NOW THAT the second major revision of Apple Silicon has been released, the company's chipsets are on course to become the engines of all the company's digital devices, from iPhones to a still unannounced MacPro.

Having proven their ability to jump from delivering desktop class power on the iPad to beyond average performance in the company's new line of laptops, Mac users frustrated by the incremental performance improvements of mobile Intel chipsets are likely to find the new systems an alluring leap forward in performance.

Apple's laptops have for years soldered components to the motherboard so it's usually a good idea to double your existing capacity even if your existing system is working well. If performance has been constrained, it might be time to take a look at why it's happening and ensure that a new system doesn't just continue the problem.

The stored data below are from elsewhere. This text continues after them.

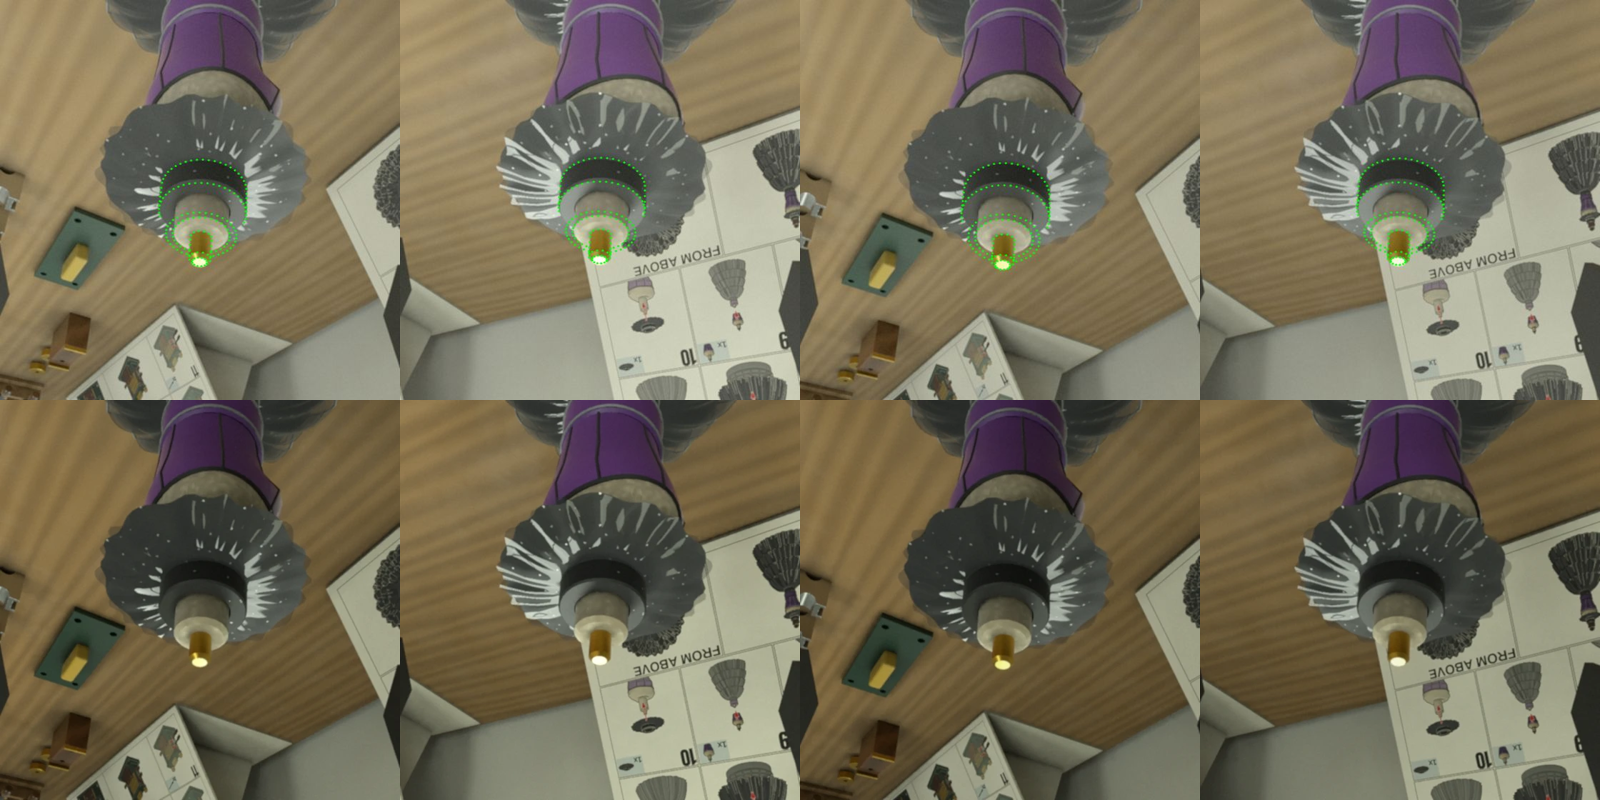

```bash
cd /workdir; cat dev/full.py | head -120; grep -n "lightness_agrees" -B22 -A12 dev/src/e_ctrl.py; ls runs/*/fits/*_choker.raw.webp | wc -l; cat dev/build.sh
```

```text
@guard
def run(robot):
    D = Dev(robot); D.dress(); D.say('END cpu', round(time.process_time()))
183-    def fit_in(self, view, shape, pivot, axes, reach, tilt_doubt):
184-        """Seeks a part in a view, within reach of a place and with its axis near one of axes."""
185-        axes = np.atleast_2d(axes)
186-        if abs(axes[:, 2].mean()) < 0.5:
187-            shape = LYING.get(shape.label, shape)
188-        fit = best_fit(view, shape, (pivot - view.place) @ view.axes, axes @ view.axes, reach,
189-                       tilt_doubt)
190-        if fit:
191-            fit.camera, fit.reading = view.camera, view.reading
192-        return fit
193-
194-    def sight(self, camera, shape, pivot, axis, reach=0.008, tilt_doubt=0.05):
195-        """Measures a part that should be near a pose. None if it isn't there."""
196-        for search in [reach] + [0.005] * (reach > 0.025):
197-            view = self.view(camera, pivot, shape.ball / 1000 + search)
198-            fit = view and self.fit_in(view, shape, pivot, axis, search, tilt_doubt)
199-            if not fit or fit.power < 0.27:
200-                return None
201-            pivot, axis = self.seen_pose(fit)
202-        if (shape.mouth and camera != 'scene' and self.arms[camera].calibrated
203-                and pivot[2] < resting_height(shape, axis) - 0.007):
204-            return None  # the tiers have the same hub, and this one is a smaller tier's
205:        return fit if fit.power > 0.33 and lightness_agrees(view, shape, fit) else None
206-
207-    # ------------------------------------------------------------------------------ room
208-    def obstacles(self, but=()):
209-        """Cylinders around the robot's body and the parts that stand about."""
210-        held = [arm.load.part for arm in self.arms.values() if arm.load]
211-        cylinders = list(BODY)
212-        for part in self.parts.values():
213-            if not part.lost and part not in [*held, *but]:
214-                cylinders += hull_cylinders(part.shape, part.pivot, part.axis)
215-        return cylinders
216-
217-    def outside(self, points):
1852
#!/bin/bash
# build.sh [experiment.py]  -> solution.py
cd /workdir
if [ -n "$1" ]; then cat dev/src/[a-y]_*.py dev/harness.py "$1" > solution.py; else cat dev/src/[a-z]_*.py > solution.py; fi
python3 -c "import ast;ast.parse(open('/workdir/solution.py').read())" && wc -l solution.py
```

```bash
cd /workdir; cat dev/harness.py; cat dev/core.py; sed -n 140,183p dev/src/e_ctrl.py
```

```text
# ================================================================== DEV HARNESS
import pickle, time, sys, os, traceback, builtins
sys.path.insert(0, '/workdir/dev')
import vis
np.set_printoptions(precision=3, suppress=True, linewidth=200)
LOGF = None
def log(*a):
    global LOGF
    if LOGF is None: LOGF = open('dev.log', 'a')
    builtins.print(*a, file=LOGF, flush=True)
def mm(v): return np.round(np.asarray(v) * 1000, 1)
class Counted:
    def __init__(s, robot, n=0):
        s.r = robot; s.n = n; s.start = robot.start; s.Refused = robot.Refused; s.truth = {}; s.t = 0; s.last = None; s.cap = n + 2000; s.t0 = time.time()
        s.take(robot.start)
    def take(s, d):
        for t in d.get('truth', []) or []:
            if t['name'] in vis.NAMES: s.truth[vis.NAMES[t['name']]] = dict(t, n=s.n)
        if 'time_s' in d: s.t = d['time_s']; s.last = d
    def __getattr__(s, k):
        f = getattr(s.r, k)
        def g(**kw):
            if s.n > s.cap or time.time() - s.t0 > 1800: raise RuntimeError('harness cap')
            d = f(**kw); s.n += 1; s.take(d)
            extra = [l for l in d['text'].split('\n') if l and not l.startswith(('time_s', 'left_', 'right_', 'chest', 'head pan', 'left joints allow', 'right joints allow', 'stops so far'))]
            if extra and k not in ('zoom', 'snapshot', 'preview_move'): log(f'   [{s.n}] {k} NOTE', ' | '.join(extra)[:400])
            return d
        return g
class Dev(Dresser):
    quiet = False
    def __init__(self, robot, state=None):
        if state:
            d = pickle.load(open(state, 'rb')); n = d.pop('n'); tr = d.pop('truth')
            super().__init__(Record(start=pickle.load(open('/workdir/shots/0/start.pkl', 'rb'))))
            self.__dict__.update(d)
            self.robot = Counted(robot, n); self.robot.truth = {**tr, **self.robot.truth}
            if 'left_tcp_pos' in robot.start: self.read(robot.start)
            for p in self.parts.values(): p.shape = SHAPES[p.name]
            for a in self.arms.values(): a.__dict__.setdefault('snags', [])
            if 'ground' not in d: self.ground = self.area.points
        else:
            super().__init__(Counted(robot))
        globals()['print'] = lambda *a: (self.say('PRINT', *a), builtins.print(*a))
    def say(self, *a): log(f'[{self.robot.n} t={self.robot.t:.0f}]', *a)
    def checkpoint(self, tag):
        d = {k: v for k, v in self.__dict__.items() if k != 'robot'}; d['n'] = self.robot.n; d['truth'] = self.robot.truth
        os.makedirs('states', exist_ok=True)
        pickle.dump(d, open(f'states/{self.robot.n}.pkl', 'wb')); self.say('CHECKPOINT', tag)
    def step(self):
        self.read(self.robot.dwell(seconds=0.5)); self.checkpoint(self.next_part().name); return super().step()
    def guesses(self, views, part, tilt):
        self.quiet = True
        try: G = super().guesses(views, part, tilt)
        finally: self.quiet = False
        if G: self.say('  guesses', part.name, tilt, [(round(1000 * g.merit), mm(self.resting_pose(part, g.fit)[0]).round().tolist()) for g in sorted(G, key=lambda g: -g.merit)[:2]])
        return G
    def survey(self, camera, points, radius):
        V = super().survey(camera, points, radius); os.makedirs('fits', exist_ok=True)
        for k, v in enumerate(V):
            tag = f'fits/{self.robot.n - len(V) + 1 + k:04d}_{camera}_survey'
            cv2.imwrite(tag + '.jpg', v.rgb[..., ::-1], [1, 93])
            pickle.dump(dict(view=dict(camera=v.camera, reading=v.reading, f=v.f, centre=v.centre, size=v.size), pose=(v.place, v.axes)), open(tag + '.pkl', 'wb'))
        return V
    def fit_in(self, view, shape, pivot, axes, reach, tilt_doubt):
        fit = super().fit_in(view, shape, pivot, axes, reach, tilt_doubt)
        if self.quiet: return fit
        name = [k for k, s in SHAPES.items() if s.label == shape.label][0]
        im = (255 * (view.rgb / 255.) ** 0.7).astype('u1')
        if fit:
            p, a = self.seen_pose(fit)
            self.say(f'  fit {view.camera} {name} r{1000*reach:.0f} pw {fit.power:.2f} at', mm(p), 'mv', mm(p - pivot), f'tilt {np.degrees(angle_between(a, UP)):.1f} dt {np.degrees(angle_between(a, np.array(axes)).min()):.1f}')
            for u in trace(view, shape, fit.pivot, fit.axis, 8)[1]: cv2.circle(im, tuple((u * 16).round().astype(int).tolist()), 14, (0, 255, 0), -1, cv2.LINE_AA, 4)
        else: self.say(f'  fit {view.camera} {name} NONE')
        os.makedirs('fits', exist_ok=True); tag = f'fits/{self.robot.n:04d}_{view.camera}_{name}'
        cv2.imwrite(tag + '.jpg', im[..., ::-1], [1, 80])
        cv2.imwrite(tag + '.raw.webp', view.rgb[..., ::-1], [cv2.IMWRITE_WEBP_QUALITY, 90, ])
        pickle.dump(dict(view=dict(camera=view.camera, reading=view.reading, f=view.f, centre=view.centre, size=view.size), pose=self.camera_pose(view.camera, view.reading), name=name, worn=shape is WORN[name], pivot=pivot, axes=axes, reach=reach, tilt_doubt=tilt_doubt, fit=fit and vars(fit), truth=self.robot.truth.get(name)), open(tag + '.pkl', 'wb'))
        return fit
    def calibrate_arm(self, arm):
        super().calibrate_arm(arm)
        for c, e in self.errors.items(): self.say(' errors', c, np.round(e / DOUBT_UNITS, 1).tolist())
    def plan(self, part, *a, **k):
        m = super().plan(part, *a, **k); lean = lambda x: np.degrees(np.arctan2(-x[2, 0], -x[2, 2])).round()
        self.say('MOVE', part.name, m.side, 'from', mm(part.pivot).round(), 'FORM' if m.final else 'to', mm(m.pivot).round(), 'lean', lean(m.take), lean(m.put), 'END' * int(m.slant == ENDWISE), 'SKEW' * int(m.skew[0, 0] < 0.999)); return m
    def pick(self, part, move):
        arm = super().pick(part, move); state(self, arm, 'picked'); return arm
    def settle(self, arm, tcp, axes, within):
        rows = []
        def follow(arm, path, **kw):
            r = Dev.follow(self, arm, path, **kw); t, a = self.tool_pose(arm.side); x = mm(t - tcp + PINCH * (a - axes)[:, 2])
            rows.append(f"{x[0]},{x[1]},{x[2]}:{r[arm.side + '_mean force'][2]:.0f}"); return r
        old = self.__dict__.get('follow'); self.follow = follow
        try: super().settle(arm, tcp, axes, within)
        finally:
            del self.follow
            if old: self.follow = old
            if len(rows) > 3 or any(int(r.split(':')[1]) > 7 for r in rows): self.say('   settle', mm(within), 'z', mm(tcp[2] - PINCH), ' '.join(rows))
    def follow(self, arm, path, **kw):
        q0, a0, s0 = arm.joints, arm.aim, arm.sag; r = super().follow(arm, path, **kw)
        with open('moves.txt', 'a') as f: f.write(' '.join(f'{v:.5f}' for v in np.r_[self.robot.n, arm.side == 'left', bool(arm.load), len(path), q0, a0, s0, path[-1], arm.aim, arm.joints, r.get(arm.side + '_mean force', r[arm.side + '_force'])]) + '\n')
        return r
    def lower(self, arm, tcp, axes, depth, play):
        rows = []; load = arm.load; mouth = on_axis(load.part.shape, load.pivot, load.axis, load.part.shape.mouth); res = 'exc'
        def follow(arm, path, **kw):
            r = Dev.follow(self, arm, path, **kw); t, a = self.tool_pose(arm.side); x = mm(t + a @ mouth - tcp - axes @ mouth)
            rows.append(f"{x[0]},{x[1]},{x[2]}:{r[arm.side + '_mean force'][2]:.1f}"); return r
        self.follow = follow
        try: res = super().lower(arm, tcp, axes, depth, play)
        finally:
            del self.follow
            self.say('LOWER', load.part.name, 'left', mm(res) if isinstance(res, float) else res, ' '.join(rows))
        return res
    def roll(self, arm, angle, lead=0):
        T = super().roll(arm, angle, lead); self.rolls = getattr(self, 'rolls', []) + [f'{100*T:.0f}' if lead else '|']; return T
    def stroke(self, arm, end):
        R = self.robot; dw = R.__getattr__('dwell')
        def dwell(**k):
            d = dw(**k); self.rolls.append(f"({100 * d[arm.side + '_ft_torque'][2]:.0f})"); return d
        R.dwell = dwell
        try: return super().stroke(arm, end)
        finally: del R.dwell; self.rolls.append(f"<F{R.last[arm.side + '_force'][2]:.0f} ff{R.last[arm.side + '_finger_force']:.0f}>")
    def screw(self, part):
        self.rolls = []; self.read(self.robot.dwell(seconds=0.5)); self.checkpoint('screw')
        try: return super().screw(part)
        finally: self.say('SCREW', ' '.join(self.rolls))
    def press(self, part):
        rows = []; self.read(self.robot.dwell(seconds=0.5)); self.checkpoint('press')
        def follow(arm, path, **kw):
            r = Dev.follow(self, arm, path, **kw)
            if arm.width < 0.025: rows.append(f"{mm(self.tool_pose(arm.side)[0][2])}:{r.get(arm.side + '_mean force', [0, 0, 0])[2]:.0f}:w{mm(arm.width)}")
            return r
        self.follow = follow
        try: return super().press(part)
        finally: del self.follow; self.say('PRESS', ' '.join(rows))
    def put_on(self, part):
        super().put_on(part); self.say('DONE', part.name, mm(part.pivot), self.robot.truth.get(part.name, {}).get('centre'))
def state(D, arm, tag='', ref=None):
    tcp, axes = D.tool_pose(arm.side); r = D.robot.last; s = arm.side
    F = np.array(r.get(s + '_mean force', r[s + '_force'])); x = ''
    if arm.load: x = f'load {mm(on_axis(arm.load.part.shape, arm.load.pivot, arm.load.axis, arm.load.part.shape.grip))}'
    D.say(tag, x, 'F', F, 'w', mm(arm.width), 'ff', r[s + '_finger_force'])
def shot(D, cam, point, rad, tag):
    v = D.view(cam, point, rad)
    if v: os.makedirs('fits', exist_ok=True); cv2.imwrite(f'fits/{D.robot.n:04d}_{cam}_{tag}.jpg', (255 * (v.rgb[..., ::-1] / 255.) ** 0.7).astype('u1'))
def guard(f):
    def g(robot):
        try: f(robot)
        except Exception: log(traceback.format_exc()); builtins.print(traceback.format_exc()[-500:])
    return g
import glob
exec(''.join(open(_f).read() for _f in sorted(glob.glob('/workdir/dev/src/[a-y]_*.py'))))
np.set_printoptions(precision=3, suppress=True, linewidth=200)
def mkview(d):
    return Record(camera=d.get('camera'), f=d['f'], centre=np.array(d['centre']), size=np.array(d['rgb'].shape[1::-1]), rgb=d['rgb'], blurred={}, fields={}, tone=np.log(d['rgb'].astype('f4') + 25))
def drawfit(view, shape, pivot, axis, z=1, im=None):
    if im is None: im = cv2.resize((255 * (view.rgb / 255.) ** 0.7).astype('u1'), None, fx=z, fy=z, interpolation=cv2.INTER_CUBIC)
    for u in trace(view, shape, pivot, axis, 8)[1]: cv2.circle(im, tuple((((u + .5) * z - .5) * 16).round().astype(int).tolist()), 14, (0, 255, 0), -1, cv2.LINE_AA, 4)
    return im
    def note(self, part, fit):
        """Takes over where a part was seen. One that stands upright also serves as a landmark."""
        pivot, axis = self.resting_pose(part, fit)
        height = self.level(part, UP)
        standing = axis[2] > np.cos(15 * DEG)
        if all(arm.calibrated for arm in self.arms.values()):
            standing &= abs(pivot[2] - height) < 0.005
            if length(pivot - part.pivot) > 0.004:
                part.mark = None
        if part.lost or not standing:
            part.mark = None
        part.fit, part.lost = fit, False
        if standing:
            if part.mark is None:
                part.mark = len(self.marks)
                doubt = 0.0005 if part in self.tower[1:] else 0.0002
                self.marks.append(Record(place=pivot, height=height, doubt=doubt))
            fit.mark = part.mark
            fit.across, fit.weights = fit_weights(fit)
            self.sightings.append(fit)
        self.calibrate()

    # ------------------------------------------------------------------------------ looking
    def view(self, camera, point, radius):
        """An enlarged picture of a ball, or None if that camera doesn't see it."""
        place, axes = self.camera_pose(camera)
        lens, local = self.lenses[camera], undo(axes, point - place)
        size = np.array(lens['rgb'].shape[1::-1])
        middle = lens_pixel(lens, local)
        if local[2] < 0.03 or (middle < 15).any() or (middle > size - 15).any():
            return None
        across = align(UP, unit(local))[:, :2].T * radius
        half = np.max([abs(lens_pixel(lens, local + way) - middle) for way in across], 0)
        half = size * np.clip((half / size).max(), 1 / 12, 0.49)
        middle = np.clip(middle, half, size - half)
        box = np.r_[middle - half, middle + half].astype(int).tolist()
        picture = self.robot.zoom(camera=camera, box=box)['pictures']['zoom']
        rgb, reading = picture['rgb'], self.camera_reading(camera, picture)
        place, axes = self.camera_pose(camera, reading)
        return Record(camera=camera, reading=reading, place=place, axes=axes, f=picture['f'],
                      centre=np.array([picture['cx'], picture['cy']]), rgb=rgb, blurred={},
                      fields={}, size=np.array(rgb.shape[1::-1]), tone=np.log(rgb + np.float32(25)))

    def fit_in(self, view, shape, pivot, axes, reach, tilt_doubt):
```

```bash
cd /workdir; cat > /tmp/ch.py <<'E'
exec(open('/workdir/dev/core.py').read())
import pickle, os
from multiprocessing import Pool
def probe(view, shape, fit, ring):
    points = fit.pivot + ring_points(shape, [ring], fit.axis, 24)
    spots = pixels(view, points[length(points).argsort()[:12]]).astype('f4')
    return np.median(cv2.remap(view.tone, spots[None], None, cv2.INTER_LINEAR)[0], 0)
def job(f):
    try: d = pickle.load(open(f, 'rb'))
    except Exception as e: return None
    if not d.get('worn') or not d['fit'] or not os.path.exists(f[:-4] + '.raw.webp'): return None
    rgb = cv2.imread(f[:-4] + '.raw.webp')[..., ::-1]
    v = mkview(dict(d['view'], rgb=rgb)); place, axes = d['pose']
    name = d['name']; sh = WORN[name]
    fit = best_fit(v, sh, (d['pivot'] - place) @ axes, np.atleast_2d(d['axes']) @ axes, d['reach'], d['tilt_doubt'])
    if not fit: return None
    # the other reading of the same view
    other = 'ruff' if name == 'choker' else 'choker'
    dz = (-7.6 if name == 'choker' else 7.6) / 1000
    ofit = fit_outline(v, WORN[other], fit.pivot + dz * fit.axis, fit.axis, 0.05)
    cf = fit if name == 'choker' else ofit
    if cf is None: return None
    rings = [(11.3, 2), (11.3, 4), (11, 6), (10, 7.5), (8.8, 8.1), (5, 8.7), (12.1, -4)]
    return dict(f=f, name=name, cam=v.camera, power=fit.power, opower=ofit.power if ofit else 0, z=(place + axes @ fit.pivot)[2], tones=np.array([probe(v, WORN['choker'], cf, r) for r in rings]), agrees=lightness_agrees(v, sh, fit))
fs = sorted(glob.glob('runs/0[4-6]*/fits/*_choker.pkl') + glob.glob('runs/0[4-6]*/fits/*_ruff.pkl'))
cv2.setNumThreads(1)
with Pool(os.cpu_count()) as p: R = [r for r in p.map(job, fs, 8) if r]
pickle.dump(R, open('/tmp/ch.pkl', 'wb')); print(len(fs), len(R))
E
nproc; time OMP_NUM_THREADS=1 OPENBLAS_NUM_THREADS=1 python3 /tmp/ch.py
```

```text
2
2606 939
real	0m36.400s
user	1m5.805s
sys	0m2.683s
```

If you are getting messages from the Mac that it is running low on space, then doubling the storage on your new computer should be a baseline consideration.

If the system routinely posts memory errors or apps become intolerably sluggish, it's almost certain that the memory on your older system is inadequate for the way you work. Again, doubling should be a first step.

But there is no good reason to consider any modern Mac with anything less than 16GB of RAM and 512GB of storage as anything but a starting point in making decisions about a hardware upgrade.

Your data will function exactly the same on an Apple Silicon Mac as it did on the Intel versions that the company has almost entirely expunged from its line of computers.

While the operating system does a masterful job of pretending to be an Intel Mac when it needs to, the two systems are quite different.

For one thing, Apple Silicon is a system on a chip. While recent Intel-based Mac laptops had slowly been fusing processor, memory and storage into one cohesive logic board in the name of integration and data throughput speed, an M series Mac dispenses with connections between components to present the features of a traditional computer system, the CPU, GPU, memory and storage along with special-purpose chipsets for ID and media compression and playback into one hefty chip on the motherboard. The components aren't just connected, they are fused at the chip level, making for unprecedented internal data speeds.

In this perfect world where you can get thin, light and powerful in a Mac laptop, how do you get your stuff from here to there?

If you've been running a recent version of the MacOS, anything from Catalina (October 2019) onwards, you can run a Time Machine backup of the system to an external drive and restore it using Migration Assistant, the new M series Mac.

When this works, the effect is kind of magical.

Not only is the original computer digitally reborn on your new hardware, all your settings and tweaks generally come along for the ride as well, saving you hours of fussing to get things back the way you like them. Expect to re-authenticate some services and software.

But there are caveats to this idyllic scenario, particularly if you restore from a Time Machine backup that's on a system older than Catalina or use it on a PC, which is way more difficult than dragging your documents to a flash drive.

Migration Assistant is usually programmed not to bring over conflicting code like drivers that won't run on a newer OS, but sometimes it will, because the problem is papered over by Rosetta II, the new version of Apple's emulation code that allows newer computers to run code from older systems.

The first Rosetta (2006) built a shaky bridge between PowerPC Macs during the Intel transition and its flakiness meant that users were very careful about invoking it for any but the most critical needs.

By comparison, Rosetta II can access so much raw horsepower that performance bottlenecks might prove harder to notice in day-to-day use.

Most users won't care, but if you bought an M-series Mac for its power, it might be time to start digging around to see whether legacy apps are dragging down performance.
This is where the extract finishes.